The Dustbin

| 11 Nov 2014 | 11:37

    HOW IN THE NAME of god did the music of Dory Previn slip down the culture drain? Probably nobody but Dylan and the Residents have been able to do what she did with a lric.

    I don’t even know if she’s alive. I’ve tried to find out on the web, but the few references bounce off each other. Someone thought she died about five years back. Another said she may have changed her name in the last decade, but if so, that name doesn’t lead you anywhere either. Her music was nominated for an Oscar, for, of all things, Valley of the Dolls, in 1967. And then she went nuts and was institutionalized because of fear of flying. One of the reasons her music disappeared is that she refused to tour.

    The ex-wife of Andre Previn and the victim of Mia Farrow (who stole her husband before casting him off for Woody Allen), Previn, starting in 1970, pushed a quirky, often unfinished voice across maybe a half-dozen albums to record the history of someone who was abused by her father and the Catholic Church long before it became hip.

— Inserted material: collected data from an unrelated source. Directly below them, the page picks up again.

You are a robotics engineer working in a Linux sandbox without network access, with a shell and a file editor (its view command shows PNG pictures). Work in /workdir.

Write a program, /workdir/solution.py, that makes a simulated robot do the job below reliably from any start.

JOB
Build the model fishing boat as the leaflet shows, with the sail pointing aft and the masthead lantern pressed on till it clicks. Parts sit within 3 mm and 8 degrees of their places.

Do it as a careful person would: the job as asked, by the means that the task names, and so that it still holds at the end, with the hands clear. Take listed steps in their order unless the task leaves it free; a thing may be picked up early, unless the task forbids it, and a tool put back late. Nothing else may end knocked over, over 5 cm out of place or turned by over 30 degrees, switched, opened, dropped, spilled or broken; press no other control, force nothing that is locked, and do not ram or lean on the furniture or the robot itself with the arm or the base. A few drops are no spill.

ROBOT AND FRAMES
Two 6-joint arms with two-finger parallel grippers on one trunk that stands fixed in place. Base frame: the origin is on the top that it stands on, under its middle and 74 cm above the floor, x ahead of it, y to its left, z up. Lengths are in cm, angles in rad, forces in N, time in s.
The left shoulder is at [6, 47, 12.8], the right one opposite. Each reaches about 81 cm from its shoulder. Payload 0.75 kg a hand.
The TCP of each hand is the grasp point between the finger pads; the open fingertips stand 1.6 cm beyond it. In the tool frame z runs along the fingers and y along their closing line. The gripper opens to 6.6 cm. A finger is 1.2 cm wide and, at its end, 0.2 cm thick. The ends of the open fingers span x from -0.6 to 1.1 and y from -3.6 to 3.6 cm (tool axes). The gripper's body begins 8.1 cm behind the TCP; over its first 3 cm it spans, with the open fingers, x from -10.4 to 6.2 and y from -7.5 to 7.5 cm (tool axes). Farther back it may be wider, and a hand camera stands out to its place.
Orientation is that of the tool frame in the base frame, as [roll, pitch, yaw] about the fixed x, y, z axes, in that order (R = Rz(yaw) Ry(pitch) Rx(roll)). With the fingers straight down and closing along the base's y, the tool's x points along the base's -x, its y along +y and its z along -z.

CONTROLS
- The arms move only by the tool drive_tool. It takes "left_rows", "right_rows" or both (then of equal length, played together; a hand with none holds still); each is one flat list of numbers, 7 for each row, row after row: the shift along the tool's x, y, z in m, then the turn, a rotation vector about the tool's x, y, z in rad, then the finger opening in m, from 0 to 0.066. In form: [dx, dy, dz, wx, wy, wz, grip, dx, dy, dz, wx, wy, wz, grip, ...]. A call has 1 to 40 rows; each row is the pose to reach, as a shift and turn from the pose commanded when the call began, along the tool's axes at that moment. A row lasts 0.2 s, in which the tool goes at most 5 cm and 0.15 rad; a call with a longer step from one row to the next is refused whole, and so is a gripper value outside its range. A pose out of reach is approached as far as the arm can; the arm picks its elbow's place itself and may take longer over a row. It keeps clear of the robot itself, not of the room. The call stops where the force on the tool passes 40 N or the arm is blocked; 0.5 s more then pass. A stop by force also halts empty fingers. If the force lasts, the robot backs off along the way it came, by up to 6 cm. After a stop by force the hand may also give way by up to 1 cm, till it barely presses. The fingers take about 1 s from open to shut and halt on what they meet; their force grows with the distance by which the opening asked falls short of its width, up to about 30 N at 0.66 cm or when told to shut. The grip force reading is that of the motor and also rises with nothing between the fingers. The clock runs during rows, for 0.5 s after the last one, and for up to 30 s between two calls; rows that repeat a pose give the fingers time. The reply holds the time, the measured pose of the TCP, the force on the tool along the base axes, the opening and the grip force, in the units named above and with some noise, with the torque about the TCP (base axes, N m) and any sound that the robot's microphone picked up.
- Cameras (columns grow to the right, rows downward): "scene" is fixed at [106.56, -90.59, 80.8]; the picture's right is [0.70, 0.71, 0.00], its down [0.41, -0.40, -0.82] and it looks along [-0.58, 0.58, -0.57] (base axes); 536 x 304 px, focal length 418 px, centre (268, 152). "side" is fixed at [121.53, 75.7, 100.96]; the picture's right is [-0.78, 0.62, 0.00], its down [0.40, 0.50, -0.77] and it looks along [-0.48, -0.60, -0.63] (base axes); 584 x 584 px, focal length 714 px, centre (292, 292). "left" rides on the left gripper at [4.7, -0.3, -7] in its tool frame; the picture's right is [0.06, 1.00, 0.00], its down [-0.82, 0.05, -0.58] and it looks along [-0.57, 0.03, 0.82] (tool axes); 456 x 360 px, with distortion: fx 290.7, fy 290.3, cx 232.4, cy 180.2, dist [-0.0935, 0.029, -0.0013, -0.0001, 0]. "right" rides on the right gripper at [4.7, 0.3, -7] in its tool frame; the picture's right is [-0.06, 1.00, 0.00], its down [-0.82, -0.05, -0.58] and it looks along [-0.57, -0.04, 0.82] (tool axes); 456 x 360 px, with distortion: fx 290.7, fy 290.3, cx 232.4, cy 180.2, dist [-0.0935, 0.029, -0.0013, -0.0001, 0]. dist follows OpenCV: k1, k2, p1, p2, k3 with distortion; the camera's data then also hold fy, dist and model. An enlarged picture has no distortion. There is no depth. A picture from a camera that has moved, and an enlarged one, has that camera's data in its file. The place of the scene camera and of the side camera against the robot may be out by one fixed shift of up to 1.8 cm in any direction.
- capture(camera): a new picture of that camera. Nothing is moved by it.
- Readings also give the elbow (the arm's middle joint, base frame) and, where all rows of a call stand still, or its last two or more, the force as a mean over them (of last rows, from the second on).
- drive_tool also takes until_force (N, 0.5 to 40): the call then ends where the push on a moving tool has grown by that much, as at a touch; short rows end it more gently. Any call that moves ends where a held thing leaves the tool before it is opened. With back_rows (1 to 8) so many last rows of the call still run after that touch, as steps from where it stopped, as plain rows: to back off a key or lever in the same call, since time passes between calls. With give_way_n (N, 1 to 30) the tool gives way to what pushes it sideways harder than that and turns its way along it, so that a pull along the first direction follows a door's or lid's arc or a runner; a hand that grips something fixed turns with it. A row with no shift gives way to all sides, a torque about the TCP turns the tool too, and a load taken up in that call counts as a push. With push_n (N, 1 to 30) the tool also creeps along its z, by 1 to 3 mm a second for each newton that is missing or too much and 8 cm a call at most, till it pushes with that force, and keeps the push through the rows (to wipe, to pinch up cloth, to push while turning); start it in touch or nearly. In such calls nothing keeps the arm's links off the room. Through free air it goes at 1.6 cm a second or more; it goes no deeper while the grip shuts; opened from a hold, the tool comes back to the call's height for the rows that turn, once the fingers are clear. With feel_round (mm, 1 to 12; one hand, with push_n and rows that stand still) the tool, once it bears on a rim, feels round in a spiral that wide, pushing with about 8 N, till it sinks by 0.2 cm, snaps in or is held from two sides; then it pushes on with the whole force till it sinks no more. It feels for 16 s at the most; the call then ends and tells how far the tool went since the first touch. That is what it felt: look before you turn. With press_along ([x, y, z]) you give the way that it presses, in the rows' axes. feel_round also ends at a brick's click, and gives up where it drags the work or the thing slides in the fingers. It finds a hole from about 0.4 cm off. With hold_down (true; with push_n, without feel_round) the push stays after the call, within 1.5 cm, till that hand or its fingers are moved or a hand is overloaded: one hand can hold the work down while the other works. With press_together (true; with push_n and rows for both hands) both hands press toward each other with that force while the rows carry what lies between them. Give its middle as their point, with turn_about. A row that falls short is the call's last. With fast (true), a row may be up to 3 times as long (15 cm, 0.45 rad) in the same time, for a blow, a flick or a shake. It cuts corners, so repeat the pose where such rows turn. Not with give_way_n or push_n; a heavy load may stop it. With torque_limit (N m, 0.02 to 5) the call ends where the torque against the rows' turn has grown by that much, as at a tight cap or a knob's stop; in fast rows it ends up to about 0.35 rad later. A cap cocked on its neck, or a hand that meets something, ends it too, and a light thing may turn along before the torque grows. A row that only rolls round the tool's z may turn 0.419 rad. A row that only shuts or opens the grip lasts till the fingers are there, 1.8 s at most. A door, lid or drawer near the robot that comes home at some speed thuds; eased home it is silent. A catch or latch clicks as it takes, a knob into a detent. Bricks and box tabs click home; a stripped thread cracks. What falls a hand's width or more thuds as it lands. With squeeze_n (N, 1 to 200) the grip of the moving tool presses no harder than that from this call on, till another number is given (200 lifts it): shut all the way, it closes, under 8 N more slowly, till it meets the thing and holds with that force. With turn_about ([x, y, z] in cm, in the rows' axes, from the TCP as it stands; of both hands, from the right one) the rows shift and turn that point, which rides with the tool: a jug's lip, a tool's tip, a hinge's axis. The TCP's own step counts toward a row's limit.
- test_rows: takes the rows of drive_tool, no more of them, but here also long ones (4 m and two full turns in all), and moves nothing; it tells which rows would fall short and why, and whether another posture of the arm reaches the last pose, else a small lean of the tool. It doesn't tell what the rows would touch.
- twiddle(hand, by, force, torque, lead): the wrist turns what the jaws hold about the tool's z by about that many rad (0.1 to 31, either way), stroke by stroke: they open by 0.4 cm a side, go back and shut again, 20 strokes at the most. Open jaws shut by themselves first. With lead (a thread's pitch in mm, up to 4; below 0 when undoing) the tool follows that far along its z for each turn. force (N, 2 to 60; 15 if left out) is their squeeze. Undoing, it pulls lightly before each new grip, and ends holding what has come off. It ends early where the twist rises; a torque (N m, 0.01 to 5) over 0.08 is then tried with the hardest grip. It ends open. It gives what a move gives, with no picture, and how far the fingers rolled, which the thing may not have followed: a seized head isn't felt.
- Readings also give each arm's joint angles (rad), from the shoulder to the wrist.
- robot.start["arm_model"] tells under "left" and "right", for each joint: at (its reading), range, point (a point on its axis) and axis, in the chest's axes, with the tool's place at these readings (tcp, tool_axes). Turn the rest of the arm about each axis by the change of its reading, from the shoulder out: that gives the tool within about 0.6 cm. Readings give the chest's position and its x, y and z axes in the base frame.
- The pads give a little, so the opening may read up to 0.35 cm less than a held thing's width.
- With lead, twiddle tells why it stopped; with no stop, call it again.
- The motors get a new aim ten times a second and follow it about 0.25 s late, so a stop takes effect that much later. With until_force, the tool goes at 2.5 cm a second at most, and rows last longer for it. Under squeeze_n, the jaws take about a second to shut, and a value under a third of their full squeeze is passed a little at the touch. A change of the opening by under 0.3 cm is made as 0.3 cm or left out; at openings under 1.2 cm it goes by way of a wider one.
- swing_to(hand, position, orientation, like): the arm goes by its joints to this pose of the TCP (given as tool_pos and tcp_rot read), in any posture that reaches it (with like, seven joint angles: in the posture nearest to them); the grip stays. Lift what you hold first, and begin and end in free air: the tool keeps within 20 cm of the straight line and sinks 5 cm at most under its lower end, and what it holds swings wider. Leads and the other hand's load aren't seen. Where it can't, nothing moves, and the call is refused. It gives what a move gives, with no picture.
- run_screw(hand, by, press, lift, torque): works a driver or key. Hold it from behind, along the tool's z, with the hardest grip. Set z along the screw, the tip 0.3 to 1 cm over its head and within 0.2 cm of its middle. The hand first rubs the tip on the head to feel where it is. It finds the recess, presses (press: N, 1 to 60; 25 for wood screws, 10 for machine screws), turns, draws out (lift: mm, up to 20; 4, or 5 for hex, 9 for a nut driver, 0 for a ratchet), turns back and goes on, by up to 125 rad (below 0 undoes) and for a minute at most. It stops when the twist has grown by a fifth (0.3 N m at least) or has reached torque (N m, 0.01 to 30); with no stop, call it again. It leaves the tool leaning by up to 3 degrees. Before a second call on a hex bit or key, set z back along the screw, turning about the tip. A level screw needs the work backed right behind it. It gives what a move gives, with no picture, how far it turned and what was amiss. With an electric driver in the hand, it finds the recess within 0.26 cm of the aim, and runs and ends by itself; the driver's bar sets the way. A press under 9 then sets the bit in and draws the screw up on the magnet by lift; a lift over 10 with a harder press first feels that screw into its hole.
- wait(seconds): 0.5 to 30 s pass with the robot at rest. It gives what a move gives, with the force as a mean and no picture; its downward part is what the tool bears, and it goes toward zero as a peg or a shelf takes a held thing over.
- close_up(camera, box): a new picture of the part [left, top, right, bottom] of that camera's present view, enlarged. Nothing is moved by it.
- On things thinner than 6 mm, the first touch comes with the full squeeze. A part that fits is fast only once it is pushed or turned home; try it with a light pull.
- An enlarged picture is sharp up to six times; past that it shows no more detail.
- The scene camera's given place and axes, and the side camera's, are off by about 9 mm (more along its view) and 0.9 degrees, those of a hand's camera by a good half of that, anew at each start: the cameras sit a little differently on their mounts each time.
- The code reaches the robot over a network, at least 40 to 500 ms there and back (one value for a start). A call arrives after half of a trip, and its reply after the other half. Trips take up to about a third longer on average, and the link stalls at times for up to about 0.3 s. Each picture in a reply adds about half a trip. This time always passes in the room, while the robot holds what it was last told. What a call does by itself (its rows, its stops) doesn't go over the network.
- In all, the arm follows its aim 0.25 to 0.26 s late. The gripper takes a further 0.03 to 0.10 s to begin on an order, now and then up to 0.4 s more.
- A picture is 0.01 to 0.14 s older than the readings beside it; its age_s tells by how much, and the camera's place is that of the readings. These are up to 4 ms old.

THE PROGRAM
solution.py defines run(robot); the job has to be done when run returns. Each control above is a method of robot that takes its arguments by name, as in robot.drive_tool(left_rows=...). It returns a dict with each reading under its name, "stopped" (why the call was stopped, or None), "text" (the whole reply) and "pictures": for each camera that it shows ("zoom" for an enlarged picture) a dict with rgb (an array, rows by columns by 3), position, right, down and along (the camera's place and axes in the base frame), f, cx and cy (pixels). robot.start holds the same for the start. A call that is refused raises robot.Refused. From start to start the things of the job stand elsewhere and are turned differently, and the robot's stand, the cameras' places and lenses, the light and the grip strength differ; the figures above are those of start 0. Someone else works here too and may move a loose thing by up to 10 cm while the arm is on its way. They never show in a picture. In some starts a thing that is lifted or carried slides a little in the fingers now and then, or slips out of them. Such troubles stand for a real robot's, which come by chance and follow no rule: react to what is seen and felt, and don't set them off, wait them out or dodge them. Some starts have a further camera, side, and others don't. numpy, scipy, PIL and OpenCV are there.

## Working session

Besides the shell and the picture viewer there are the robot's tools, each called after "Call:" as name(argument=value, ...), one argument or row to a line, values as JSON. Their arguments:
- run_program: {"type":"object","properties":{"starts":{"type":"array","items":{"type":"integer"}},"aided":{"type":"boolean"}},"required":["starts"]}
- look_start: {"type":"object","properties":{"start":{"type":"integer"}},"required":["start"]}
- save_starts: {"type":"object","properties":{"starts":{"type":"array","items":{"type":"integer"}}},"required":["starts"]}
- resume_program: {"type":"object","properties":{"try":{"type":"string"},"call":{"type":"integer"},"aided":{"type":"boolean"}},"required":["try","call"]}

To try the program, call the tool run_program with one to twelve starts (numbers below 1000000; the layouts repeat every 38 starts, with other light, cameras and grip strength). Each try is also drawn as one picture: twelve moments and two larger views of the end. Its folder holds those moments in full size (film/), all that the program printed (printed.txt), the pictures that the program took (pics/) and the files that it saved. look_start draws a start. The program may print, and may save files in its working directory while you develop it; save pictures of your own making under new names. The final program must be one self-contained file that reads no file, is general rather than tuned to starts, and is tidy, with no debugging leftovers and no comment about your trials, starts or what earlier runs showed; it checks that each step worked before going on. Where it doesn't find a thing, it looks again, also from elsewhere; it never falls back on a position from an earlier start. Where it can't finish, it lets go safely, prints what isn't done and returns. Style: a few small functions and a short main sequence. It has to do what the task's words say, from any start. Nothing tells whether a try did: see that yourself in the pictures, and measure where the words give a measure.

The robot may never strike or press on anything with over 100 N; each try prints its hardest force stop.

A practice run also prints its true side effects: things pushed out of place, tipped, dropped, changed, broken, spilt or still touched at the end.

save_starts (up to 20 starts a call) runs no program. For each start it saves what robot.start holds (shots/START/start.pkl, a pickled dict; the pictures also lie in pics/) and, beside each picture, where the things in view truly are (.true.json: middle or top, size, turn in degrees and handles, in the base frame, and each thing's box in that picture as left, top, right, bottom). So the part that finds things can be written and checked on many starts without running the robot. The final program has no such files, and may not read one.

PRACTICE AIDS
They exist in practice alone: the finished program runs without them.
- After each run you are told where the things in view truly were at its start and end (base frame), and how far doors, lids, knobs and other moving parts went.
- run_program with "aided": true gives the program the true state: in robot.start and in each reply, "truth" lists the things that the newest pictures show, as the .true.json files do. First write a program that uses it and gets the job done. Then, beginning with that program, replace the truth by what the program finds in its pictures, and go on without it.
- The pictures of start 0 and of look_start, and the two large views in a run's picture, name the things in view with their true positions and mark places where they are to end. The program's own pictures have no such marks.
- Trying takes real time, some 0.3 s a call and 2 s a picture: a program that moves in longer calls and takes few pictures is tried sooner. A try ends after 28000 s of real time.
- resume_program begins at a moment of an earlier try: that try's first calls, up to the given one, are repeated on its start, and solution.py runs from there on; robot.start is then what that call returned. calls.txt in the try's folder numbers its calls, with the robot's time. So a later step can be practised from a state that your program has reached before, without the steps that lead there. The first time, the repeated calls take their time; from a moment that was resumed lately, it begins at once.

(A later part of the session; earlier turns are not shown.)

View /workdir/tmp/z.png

    But Previn’s much more than that. She drags human disaster into the small room down the corridor and reads to it there from a quiet, penetrating book. A little-girl fear runs through both voice and lyrics, overlaid by cynicism and the wisdom of years. (Previn was about 40 when her first album came out.) I don’t know a combination quite like it anywhere else. "Mr. Whisper," on her first album (On My Way to Where, 1970), is an agonizing description of being ripped apart in the shock-therapy mill of mental hospitals. It ends in spoken echoes of extraordinary pain.

    "Did Jesus Have a Baby Sister?" she asks on her untitled album (put out without notes to save paper during the energy crisis of 1974, though why it’s without title is less clear), then tells you what the Holy Sibling’s life would have been like:

    Did she long to be the saviour

    Saving everyone

    She met?

    And in private to her mirror

    Did she whisper

    Saviourette?

    There’s a pacifist sentiment to some of her songs that you could agree with or not, but it’s not important. The human aspect is foremost. Did Jesus have a baby sister?

    Previn’s few but enthusiastic fans seem to like the album Mythical Kings and Iguanas. I don’t, much. She wanders off here from the personally based tales that hit like nails in your feet. I think the untitled album is her best. You could drop a couple of tracks ("New Rooms" and, especially, "The Empress of China"), but what’s left is a modern Cole Porter turned confessional. The opening two songs–"Lover, Lover, Be My Cover" and "Coldwater Canyon"–dig deep into the soul. "Coldwater Canyon" is intensely visual, with each image ramming home the underlying emotion:

    She ran ran wild

    Like a paranoid child

    And nothing was aware

    Of her flight

    Except the eye

    Of the sleeping sky

    And the ear

    Of the infinite

    Still and silent night.

    Okay, you can’t hear the music behind these written presumptions, and the music is vitally important because it sets up something like cognitive dissonance. While she was putting the first album together, she didn’t trust herself to compose her own music (or so a reviewer said at the time). But after she heard what her composers had drummed up, she ditched it (except for "With My Daddy in the Attic") and put together her own work. After that, she needed no help.

    Much of Previn’s tunesmithing is bouncy, almost danceable, an easy, conscious affront to the lyrics, including such apparent contextual nonsense as pedal steel. Think of Penn and Teller. Is there any reason these two should make sense together? And is there any way you could improve on their totality?